Amazon’s plans to buy MGM recall the studio’s origins

Graphic by Angelie Zaslavsky
Amazon has nabbed a lion in winter.
The retail and entertainment giant announced Wednesday that it would acquire MGM, the storied movie studio for $8.5 billion, giving them the keys to franchises like James Bond and Rocky, and landing the flagging studio around $3 billion more than its valuation. If all this consolidation seems like a product of the 21st century’s rapacious online monopolies, it’s actually true to the spirit of Metro-Goldwyn-Mayer’s multihyphenate origins.
It all started with a few Jews. Samuel Goldwyn (né Goldfish), a Polish immigrant, who founded Goldwyn Pictures in 1916, produced a raft of silent films, standing out from the crowd of upstart studios with a striking production card featuring a real-life lion encircled in a crest.

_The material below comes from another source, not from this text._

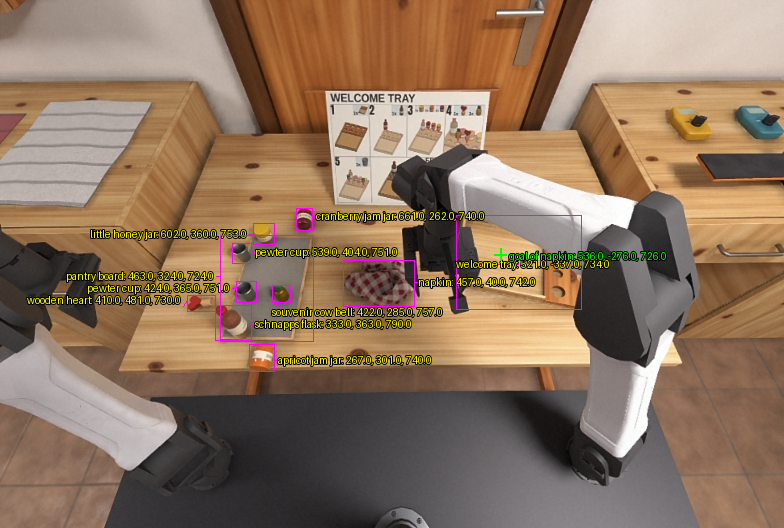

In 1924, Marcus Loew, who owned a chain of theaters, bought Goldwyn’s outfit. This was part of the old “vertical integration” system, wherein production companies also controlled distribution and owned the cinemas showing the films. It was a bit of an antitrust issue, but one recently vanquished right as Netflix began snapping up theaters. Loew acquired Goldwyn to diversify his slate of pictures after buying Metro Pictures Corporation a few years before.
So, so far we have the Metro and the Goldwyn part of MGM. Where does the last M come in? Louis B. Mayer, who helped start Metro, but struck out on his own with Louis B. Mayer Pictures, came to Loew asking to be bought — in exchange, Mayer built on his success as producer alongside the wunderkind Irving J. Thalberg.
These men came to embody the Hollywood Golden Age with classics like “Gone with the Wind” and “The Wizard of Oz.” Their way of doing business — what Mayer termed Mayer’s Ganze Mishpocheh, was recently brought to life in David Fincher’s “Mank.” We also have these two to thank for the Oscars, which Mayer began in order to spurn Hollywood unions.
But fortunes rise and fall. Over the years the house that Mayer (and Goldwyn and Loew and Thalberg) built changed quite a bit to stay in the game. It paired with United Artists. It changed hands between businessman Kirk Kerkorian, Ted Turner, an Italian conglomerate. It even filed for bankruptcy in 2010.
While the studio is responsible for some of the most iconic images in film, for many decades its story was one of fighting to survive and stay relevant. Leo the lion had some lean years, and now Amazon has the lion’s share.
Let’s just hope that Jeff Bezos isn’t the new James Bond.